Lastly, the Presidents legal advisers misled her in citing in EO 464 the very cases which actually considers orders like EO 464 constitutionally invalid.
EO 464 cites Almonte vs. Vasquez [G.R. No. 95367 May 23, 1995 ]which actually declares that: "On the other hand, where the claim of confidentiality does not rest on the need to protect military, diplomatic or other national security secrets but on a general public interest in the confidentiality of his
conversations, courts have declined to find in the Constitution an absolute privilege of the President against a subpoena considered essential to the enforcement of criminal laws."
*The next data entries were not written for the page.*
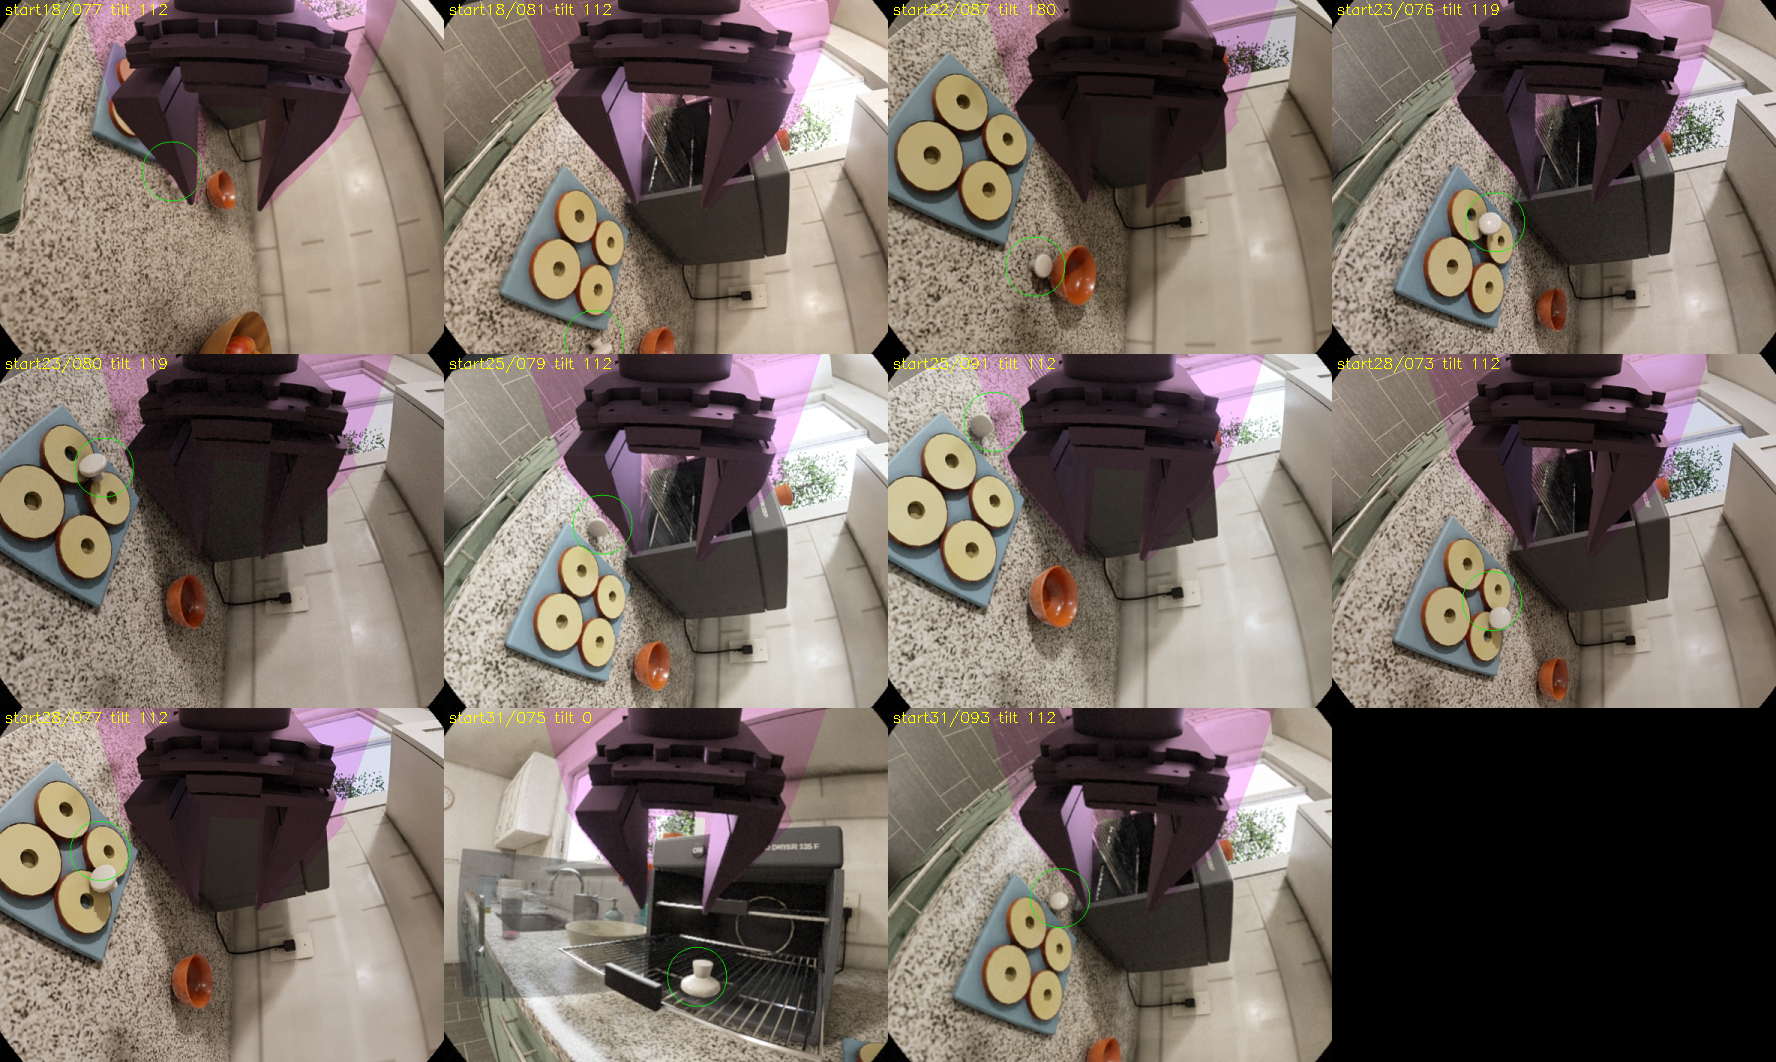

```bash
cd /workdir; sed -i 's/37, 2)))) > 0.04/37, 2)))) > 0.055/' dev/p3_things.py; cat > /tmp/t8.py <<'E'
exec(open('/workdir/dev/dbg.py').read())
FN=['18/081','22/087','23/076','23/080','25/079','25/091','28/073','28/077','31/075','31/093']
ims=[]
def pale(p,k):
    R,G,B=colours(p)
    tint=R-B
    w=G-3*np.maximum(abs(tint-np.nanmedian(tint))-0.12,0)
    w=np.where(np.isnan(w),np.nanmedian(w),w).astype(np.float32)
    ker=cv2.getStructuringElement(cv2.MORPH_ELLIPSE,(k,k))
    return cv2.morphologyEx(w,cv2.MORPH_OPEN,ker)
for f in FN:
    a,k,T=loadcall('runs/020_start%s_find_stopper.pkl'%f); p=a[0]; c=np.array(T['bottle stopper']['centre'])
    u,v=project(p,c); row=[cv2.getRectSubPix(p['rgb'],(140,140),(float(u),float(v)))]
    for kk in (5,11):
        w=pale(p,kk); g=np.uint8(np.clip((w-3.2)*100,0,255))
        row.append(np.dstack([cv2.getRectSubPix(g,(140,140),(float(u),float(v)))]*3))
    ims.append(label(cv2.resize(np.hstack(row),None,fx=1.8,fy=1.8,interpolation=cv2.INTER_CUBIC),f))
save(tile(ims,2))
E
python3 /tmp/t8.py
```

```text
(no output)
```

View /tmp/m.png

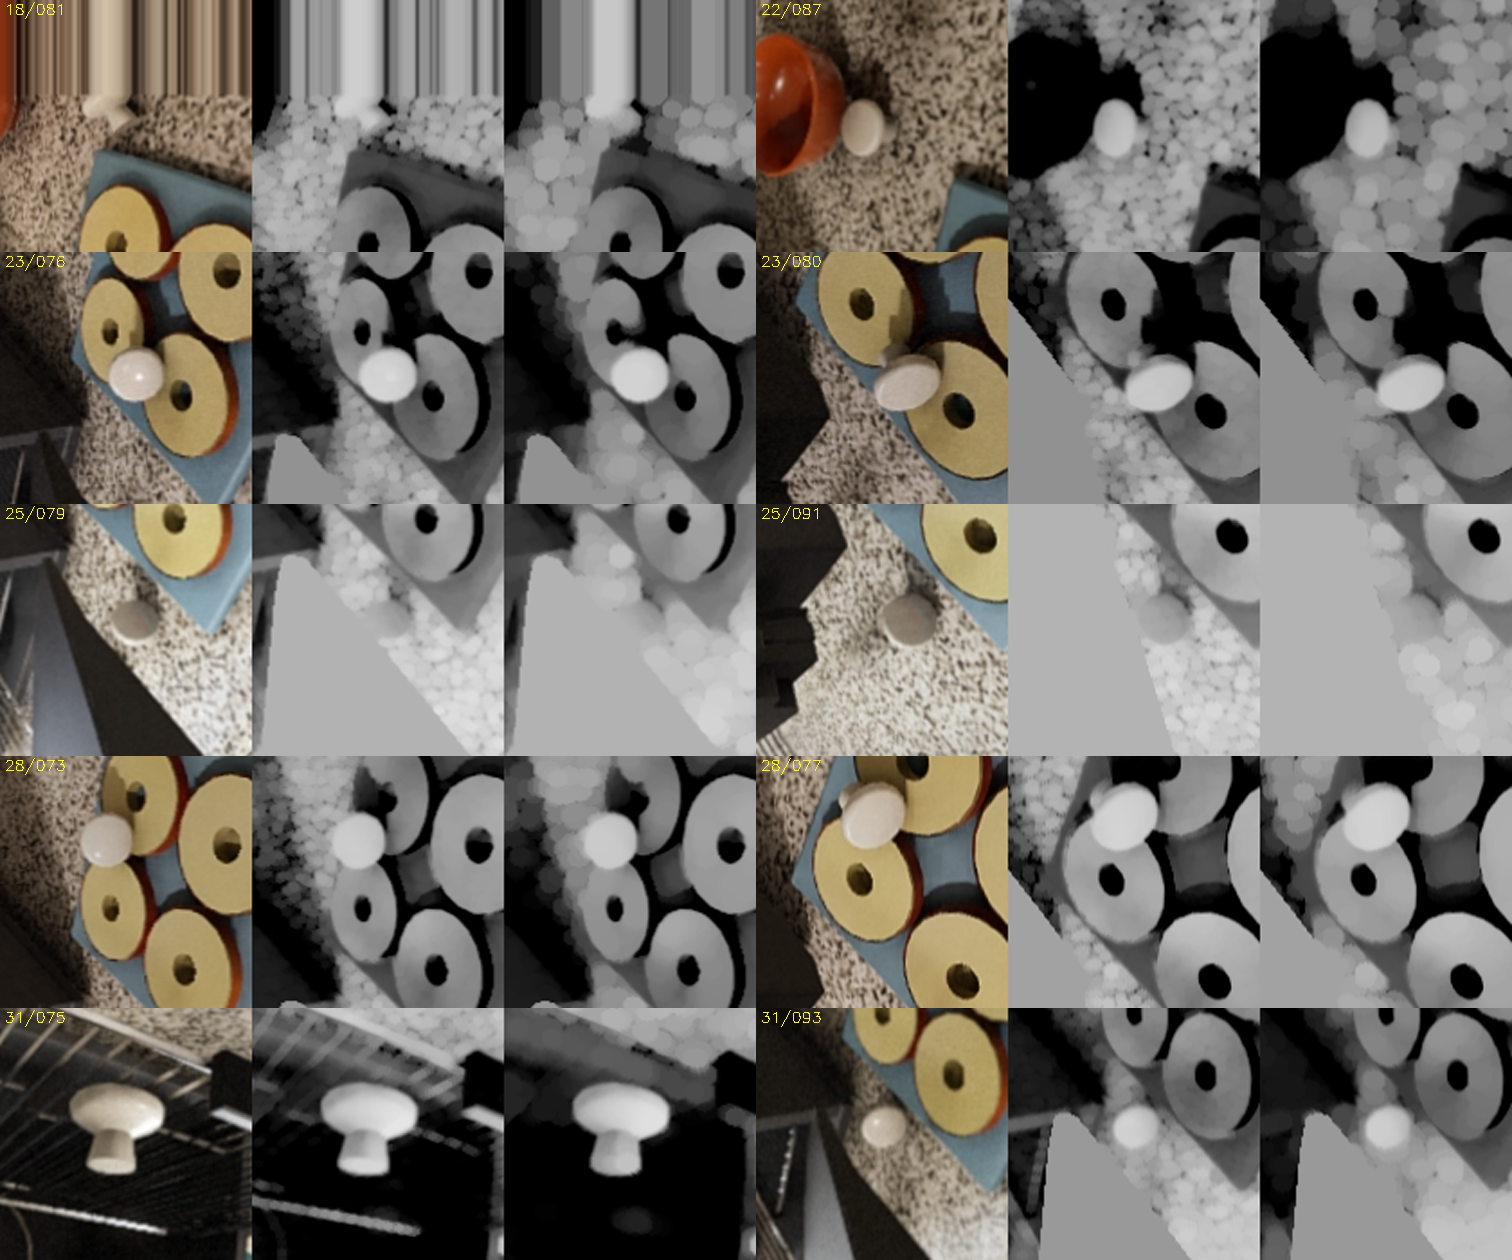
EO 464 also cites the Chavez cases where the Supreme Court actually declared that: In general, writings coming into the hands of public officers in connection with their official functions must be accessible to the public, consistent with the policy of transparency of governmental affairs. This principle is aimed at affording the people an opportunity to determine whether those to whom they have entrusted the affairs of the government are honestly, faithfully and competently performing their functions as public servants. Undeniably, the essence of democracy lies in the free flow of thought; but thoughts and ideas must be well-informed so that the public would gain a better perspective of vital issues confronting them and, thus, be able to criticize as well as participate in the affairs of the government in a responsible, reasonable and effective manner. Certainly, it is by ensuring an unfettered and uninhibited exchange of ideas among a well-informed public that a government remains responsive.
President Arroyo’s issuance of EO 464 is not only an arrogant attempt to muddle the truth and repress civil rights. CODAL expresses its utmost concern with the continuing trend towards a more authoritarian regime under Pres. Gloria Arroyo.